The Labyrinths of Information: Challenging the Wisdom of Systems

Tony Cawkell (CITECH, UK)

Journal of Documentation

ISSN: 0022-0418

Article publication date: 1 December 2002

245

Keywords

Citation

Cawkell, T. (2002), "The Labyrinths of Information: Challenging the Wisdom of Systems", Journal of Documentation, Vol. 58 No. 6, pp. 699-700. https://doi.org/10.1108/jd.2002.58.6.699.2

Publisher

:

Emerald Group Publishing Limited

Copyright © 2002, MCB UP Limited


Why shouldn’t the kind of books reviewed in this publication look attractive? In contrast it to the many books which I receive, this book has a dust cover with a beautifully reproduced version in colour of The Musicians by Caravaggio. I cannot work out how this painting relates to the content of the book – but who cares? I knew the book would be interesting.

Claudio Ciborra is professor of information systems at the London School of Economics. He started life as an electronics engineer . He says in this book:

… it is written by a person who has neither an expert level education nor experience of participation in programming and systems development, and who has never been a manager.

In it he unveils:

… the dark side of information systems, or to put a different focus on the obvious, the workaday, and the very well known to any practitioner in the field. Activities such as hacking, improvising, tinkering, applying patches, and cutting corners seem to punctuate ubiquitously the everyday life of systems.

A fellow professor at the LSE thinks that the book “is a tour de force that propels information systems into the heart of the Social Sciences”.

In the introduction, Ciborra suggests that the “information systems field, with its rational views of knowledge, decision making, strategy, and orderly development, is based on a narrow model of rational, ideal actors”. He then proceeds to show that it is not. The German philosopher Georg Hegel said:

In philosophy we are concerned not with what belongs exclusively to the past or future but with that which is now and eternally – in short, with reason.

Ciborra’s book is concerned with two branches of philosophy – metaphysics, or the theory of reality, and epistemology, the theory of knowledge. However it covers rather more practical matters than these. “Understanding” claims Ciborra “is grounded on the human attitude of being open to possibilities and continuous caring about events, resources, behaviours and problems …”, such an attitude is the engine behind these informal practices, referred to as bricolage. Bricolage is a French word meaning pottering or improvising and is used to describe the content of a chapter. Oher words used for chapter headings include Gestell, meaning “enframing”, Xenia, “a friend of the stranger”, and “Kairos” which might be translated as “opportune” I am pleased to say that my Greek education was neglected so I had to look up words in Greek.

In the Kairos chapter under the heading “improvising as a mood”, the author cites a classic case of vital improvisation during a disaster when the captain of a fire‐fighting team rescued himself when most of the rest of the team died in a sudden forest fire.
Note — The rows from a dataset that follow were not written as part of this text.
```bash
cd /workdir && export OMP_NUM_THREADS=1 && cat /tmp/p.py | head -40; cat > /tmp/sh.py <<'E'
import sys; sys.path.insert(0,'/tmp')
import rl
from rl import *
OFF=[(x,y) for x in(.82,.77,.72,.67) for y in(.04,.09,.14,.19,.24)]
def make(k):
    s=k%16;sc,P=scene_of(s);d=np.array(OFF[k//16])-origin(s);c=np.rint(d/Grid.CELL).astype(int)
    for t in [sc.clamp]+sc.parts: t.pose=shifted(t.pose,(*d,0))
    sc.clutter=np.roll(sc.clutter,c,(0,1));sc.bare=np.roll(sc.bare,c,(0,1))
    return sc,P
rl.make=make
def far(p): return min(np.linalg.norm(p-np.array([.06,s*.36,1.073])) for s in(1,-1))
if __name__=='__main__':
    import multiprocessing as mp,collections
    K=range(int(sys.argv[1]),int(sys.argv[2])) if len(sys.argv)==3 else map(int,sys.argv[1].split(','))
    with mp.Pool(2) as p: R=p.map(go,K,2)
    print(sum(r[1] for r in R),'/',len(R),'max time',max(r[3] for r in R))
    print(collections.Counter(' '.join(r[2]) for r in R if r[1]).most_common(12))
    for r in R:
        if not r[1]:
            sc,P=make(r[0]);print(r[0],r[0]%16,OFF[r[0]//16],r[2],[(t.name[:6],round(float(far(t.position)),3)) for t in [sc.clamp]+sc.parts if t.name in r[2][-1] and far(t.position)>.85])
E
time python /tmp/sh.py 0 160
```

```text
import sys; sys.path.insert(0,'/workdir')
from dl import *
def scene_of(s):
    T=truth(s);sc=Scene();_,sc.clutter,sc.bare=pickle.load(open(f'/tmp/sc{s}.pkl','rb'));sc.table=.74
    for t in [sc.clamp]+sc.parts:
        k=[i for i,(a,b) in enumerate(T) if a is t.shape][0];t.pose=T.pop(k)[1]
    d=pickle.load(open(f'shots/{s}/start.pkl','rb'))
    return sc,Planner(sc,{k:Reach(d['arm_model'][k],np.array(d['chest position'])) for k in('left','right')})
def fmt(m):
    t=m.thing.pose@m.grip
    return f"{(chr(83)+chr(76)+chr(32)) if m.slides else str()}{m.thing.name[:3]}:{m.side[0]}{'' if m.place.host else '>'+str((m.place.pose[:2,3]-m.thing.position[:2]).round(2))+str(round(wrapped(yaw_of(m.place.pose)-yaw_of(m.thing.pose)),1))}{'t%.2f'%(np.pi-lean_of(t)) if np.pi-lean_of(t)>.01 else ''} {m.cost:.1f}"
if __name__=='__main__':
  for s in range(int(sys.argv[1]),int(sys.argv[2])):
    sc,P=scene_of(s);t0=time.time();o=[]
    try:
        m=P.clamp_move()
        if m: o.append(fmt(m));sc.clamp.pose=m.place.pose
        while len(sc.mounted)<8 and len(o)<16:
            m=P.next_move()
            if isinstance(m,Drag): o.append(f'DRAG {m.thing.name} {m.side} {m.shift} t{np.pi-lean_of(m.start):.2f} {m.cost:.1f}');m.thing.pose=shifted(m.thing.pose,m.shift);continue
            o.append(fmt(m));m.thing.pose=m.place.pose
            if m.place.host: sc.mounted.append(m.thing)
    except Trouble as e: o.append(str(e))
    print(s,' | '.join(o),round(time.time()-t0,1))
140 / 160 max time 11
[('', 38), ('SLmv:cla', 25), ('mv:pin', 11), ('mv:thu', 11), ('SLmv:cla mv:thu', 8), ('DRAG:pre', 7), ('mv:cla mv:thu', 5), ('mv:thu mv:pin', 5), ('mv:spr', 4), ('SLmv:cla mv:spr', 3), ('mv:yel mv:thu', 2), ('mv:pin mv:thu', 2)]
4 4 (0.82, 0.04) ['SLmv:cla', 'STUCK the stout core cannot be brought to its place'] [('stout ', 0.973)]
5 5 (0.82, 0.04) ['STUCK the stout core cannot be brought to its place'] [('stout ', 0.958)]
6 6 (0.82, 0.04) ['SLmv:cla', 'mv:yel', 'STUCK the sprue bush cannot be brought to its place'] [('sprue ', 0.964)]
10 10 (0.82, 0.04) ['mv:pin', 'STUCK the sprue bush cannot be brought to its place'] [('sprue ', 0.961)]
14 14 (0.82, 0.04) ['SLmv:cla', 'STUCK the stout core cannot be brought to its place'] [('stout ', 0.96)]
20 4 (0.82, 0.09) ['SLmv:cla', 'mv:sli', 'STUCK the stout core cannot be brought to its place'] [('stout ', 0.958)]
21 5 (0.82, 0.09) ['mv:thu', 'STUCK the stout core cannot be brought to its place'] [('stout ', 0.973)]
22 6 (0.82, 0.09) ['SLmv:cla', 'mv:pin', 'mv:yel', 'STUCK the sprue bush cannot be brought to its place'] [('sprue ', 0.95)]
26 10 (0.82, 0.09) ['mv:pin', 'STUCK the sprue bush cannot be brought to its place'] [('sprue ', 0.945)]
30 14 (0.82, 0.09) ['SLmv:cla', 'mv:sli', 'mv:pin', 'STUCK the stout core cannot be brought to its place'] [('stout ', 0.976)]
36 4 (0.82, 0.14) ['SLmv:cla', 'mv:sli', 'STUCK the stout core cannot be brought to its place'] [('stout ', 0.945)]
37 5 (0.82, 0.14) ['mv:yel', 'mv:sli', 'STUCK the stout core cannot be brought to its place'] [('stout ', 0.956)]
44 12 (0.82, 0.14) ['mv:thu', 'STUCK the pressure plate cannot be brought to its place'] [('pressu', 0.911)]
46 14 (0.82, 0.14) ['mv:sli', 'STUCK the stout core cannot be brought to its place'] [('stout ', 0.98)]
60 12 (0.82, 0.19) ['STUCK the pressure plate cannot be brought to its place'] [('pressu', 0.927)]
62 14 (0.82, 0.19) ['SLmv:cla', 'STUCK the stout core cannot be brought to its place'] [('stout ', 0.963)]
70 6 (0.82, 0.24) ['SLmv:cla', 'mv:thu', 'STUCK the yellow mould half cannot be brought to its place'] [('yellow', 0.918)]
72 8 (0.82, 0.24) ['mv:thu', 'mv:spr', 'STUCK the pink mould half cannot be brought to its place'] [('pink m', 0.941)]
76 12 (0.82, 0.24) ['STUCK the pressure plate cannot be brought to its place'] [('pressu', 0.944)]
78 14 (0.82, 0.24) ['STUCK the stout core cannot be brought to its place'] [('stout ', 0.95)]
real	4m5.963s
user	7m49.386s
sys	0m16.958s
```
He burned the high grass in front of him. “When the wall of the main fire, blown by the wind, arrived, it passed over him because he had created a clearing in which the fire could not find grass for fuel”.

This entertaining book is described by the author as “an attempt at redefining the agenda of information systems design, development, and management”. Professor Nonaka, an authority I cited in an earlier ARIST review of this book says, simply, “An excellent book”.